Maka berdasarkan ketentuan Pasal 2 ayat (1) Undang-Undang Nomor 1 Tahun 1974 diputuskan bahwa keinginan Para Pemohon yang hendak melangsungkan pernikahan beda agama tidak dapat dilakukan karena pernikahan beda agama dilarang menurut ajaran agama sehingga permohonan tersebut tidak dapat dikabulkan.
Putusan itu membuat calon pasangan suami istri yang tidak dapat melangsungkan pernikahan tersebut mengajukan kasasi kepada Mahkamah Agung, namun kasasi itu pun ditolak.
Nikah Beda Agama Dalam Perspektif HAM
Perbedaan putusan tiap pengadilan terhadap perkara pernikahan beda agama terjadi karena UU Perkawinan no 1 tahun 1974 tidak mengatur secara rinci regulasi pernikahan Indonesia, terutama dalam hal perbedaan agama mempelai.

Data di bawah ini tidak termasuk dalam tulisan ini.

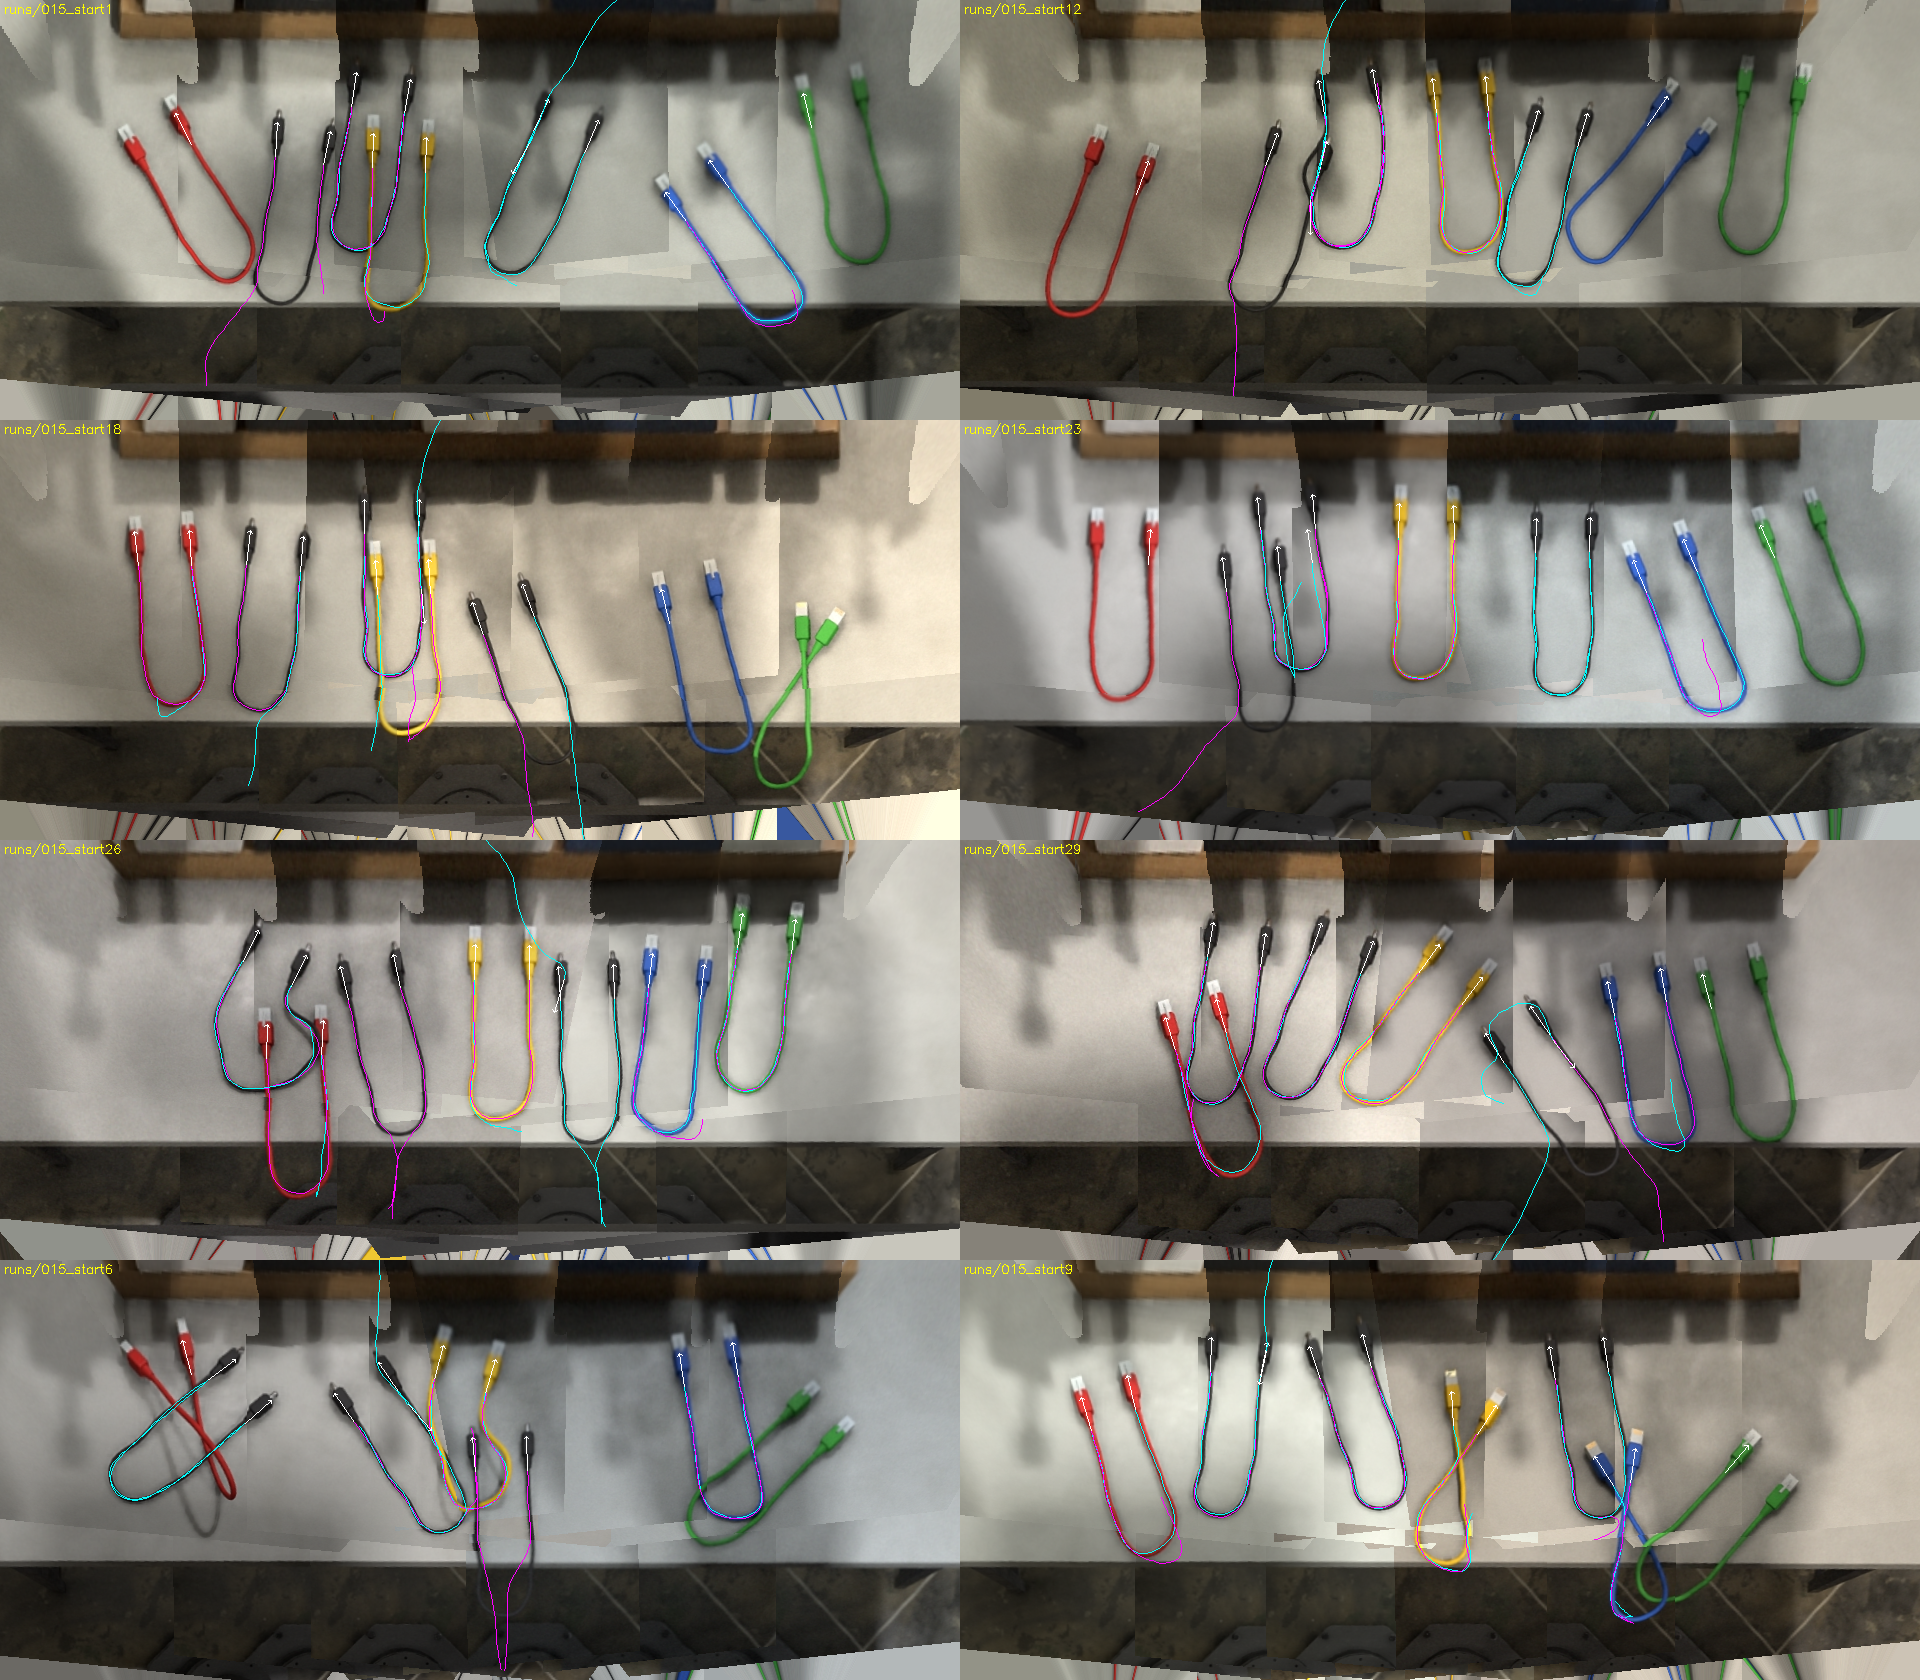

Ketidaklengkapan itu menyebabkan UU Perkawinan beberapa kali digugat ke Mahkamah Konstitusi baik perseorangan maupun kelompok.
Sebut saja gugatan yang diajukan Ramos Petage, Pria yang gagal menikahi kekasihnya karena perbedaan agama. Gugatan itu diajukan ke MK pada 7 Februari 2022.
"Pemohon kehilangan kemerdekaannya dalam memeluk agama dan kepercayaan karena apabila ingin melakukan perkawinan maka akan ada paksaan salah satunya untuk menundukkan keyakinan," ujar kuasa hukum E Ramos Petege, Ni Komang Tari Padmawati, dalam sidang perdana uji materi UU Perkawinan pada Rabu (16/3/2022) lalu.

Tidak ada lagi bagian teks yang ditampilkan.